Talk to other programmers every step of the way. The more eyes there are on the design, the more likely an overcomplicated aspect is revealed early, before it becomes too ossified in the codebase.
Constantly ask yourself how you will use whatever you are currently working on. If the answer is that you're not sure, stop to rethink what you're doing.
I've found it useful to jot down thoughts about how to potentially simplify something I'm currently working on. That way, once I actually have it working, it's easier to go back and refactor or redo as necessary instead of messing with something that's not even functional yet.
This is a delicate balancing act: on the one hand you don't want something that takes too long to design and implement, on the other hand you don't want a hack that isn't complicated enough to deal with next week's problem, or even worse requires rewriting to adapt.

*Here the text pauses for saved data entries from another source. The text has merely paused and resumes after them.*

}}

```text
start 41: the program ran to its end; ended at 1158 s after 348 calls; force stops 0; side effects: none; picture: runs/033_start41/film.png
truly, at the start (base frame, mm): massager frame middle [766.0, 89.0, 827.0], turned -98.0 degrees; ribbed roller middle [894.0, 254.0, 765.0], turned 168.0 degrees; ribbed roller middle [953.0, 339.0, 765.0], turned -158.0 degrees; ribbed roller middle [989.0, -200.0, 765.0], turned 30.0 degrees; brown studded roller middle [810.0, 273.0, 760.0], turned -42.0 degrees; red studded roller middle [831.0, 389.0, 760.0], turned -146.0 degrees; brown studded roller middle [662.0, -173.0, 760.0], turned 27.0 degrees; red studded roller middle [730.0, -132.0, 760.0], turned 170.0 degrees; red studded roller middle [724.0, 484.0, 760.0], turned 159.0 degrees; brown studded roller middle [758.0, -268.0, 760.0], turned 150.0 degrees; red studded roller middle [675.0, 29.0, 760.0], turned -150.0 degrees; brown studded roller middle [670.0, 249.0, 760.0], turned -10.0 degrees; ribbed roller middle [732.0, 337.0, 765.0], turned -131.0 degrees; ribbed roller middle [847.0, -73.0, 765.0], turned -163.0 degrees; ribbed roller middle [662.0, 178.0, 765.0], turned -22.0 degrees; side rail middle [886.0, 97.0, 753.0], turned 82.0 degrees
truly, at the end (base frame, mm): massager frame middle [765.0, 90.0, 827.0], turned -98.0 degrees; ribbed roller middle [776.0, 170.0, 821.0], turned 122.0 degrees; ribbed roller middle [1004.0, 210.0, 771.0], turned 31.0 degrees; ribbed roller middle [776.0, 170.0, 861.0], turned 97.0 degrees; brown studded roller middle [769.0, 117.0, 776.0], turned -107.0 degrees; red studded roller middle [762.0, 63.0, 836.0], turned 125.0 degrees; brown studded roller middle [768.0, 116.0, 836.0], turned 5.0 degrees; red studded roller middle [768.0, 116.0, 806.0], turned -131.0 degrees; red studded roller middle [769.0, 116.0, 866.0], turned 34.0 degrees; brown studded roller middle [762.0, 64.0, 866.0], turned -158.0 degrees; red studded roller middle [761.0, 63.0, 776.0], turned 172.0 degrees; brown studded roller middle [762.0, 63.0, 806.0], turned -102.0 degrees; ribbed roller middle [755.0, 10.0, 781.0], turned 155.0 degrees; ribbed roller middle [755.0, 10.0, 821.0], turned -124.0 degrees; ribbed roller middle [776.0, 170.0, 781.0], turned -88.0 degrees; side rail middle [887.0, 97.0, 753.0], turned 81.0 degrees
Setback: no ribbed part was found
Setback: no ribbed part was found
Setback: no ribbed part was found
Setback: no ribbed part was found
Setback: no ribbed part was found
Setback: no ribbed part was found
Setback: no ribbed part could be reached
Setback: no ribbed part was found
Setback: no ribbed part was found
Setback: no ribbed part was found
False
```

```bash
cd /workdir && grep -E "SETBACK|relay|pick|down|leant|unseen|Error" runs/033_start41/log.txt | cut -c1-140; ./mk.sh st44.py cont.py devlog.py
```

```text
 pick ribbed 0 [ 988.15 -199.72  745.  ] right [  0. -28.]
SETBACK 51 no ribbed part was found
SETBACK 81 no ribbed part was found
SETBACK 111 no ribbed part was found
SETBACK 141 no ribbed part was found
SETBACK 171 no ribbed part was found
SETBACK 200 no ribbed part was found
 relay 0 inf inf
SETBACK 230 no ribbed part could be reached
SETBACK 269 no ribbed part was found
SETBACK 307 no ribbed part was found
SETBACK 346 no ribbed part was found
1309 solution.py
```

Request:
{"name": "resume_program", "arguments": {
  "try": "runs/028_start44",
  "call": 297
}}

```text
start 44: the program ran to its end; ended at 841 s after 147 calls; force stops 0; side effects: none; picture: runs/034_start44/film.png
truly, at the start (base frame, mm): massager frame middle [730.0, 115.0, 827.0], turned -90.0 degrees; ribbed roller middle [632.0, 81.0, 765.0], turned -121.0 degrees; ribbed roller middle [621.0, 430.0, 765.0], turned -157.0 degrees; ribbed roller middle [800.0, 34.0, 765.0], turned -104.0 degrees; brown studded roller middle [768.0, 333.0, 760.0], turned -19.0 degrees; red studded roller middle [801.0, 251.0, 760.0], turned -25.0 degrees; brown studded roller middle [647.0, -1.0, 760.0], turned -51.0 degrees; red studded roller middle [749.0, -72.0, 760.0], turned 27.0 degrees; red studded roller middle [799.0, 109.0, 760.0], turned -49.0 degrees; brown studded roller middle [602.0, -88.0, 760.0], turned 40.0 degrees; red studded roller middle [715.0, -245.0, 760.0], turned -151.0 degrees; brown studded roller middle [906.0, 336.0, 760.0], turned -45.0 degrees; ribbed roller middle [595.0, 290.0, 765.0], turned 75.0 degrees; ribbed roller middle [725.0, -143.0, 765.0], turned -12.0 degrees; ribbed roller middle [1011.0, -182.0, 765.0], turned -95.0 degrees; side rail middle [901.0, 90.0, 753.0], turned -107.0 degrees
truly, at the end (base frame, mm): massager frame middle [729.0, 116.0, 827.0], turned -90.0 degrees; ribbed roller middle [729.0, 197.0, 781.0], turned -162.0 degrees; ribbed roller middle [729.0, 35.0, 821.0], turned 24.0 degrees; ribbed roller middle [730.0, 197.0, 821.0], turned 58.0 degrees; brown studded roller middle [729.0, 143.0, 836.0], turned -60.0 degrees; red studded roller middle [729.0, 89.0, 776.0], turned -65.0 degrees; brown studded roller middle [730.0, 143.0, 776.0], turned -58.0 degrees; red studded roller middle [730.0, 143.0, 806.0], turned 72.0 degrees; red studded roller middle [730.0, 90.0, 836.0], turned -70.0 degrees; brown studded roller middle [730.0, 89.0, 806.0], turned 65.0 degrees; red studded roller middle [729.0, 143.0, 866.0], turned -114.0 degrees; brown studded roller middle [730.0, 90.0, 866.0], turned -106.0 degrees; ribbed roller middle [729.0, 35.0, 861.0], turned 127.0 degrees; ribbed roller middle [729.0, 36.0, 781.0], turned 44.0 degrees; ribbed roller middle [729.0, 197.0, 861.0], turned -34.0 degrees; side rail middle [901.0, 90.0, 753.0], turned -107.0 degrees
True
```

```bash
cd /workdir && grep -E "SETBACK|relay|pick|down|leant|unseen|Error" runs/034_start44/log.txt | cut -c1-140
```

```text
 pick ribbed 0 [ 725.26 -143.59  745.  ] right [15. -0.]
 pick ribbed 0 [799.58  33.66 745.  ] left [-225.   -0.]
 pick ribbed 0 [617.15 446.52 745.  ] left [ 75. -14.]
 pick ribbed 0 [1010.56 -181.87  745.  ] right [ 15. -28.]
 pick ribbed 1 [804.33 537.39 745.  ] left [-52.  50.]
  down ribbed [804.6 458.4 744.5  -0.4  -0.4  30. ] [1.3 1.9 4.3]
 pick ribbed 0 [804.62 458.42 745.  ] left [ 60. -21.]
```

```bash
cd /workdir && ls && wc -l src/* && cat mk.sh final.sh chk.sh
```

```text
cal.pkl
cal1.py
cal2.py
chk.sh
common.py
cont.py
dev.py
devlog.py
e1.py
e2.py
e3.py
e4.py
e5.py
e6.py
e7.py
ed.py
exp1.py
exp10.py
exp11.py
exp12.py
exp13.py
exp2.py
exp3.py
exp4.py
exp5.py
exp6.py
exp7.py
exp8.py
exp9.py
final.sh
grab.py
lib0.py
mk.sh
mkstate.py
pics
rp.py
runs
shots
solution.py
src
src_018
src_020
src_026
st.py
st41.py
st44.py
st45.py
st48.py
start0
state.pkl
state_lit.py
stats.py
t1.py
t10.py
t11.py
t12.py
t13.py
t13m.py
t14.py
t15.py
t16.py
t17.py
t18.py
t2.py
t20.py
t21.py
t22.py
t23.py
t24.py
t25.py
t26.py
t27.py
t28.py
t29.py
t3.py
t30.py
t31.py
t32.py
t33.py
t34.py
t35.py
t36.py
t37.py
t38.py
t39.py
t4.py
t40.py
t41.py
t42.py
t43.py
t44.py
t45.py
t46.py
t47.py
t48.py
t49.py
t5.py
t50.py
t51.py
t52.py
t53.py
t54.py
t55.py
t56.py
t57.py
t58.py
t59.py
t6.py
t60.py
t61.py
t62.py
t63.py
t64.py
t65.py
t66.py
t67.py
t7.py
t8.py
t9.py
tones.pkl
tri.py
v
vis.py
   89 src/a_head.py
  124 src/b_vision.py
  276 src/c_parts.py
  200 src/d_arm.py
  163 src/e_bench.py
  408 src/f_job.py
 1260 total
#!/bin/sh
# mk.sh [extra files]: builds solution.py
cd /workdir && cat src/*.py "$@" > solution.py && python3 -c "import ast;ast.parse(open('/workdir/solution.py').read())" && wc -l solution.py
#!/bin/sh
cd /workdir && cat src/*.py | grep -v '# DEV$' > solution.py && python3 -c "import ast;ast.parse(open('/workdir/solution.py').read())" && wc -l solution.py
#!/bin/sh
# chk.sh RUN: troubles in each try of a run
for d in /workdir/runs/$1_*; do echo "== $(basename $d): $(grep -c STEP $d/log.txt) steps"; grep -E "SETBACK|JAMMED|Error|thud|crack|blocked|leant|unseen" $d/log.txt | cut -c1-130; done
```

A couple of techniques I find helpful:
If something seems more complex than you would like then never sit down to implement it as soon as you have finished thinking about it. Find something else to do for the rest of the day. Numerous times I end up thinking of a different solution to an early part of the problem that removes a lot of the complexity later on.
In a similar vein have someone else you can bounce ideas off. Make sure you can explain to them why the complexity is justified!
If you are adding complexity because you think it will be justified in the future then try to establish when in the future you will use it. If you can't (realistically) imagine needing the complexity for a year or three then it probably isn't justifiable to pay for it now.
I ask my customers why they need some feature. I try and get to the bottom of their request and identify the problem they are experiencing. This often lends itself to a simpler solution than I (or they) would think of.
Of course, if you know your clients' work habits and what problems they have to tackle, you can understand their problems much better from the get-go. And if you "know them" know them, then you understand their speech better. So, develop a close working relationship with your users. It's step zero of engineering.
Take time to name the concepts of the system well, and find names that are related, this makes the system more familiar. Don't be hesitant to rename concepts, the better the connection to the world you know, the better your brain can work with it.
Ask for opinions from people who get their kicks from clean, simple solutions.
Only implement concepts needed by the current project (a desire for future proofing or generic systems make your design bloated).